Influences of Meningeal Cells on the Development of the Brain

Most epithelia are unable to develop in the absence of their surroundings mesenchyme, and the latter influences such fundamental events in epithelial development as cell proliferation, branching morphogenesis and functional differentiation (reviews in Grobstein, 1955; Wessells, 1977; Bernfield and Banerjee, 1978; Hay, 1981, 1984; Cunha et al., 1983; Bernfield et al., 1984). Already the earliest stages of neural development, i.e., the formation of the neural plate in the dorsal ectoderm of the gastrula, are induced by the underlying mesoderm (reviews in Spemann, 1938; Jacobson, 1984). In the spinal cord this neural induction is followed by a series of tissue interactions between neural plate and neural tube on the one hand and the adjacent chorda dorsalis and the somites on the other hand which result in the characteristic shape of the developing spinal cord (see van Straaten and Drukker, this volume).
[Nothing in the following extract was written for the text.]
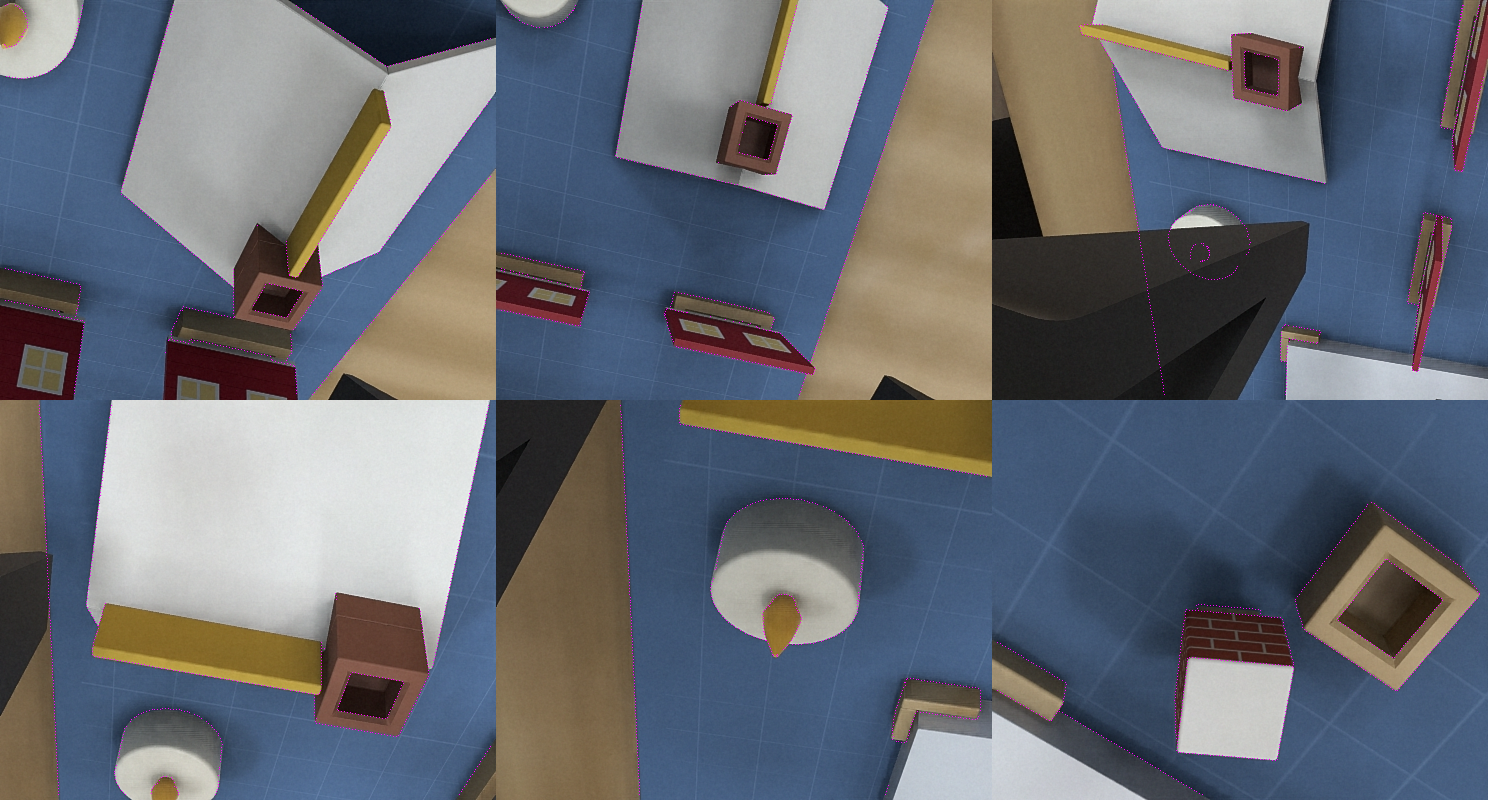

Little is known about similar influences on the development of the brain, yet the mesenchymal partner in such tissue interactions would be the meninges, and the occurrence and significance of a postulated mesenchymal-epithelial interaction during brain development can be assessed if the meningeal cells are eliminated in different stages of CNS ontogeny. In this article we will summarize the evidence collected in our laboratories over the last few years on the influences of meningeal cells on brain development, which we have obtained utilizing a pharmocological method for the selective destruction of meningeal cells. These findings show that in addition to secreting as yet unidentified, probably diffusible molecules stimulating cell proliferation (see Gensburger et al., and Pehlemann et al. this volume), the meningeal cells stabilize the external surface of the cerebellum and hippocampus by producing components of both the interstitial matrix and the basal lamina and thus form the foundation of the radial glial scaffold presenr in these regions which, is involved in establishing the pattern of folia and laminae by guiding neuronal migration.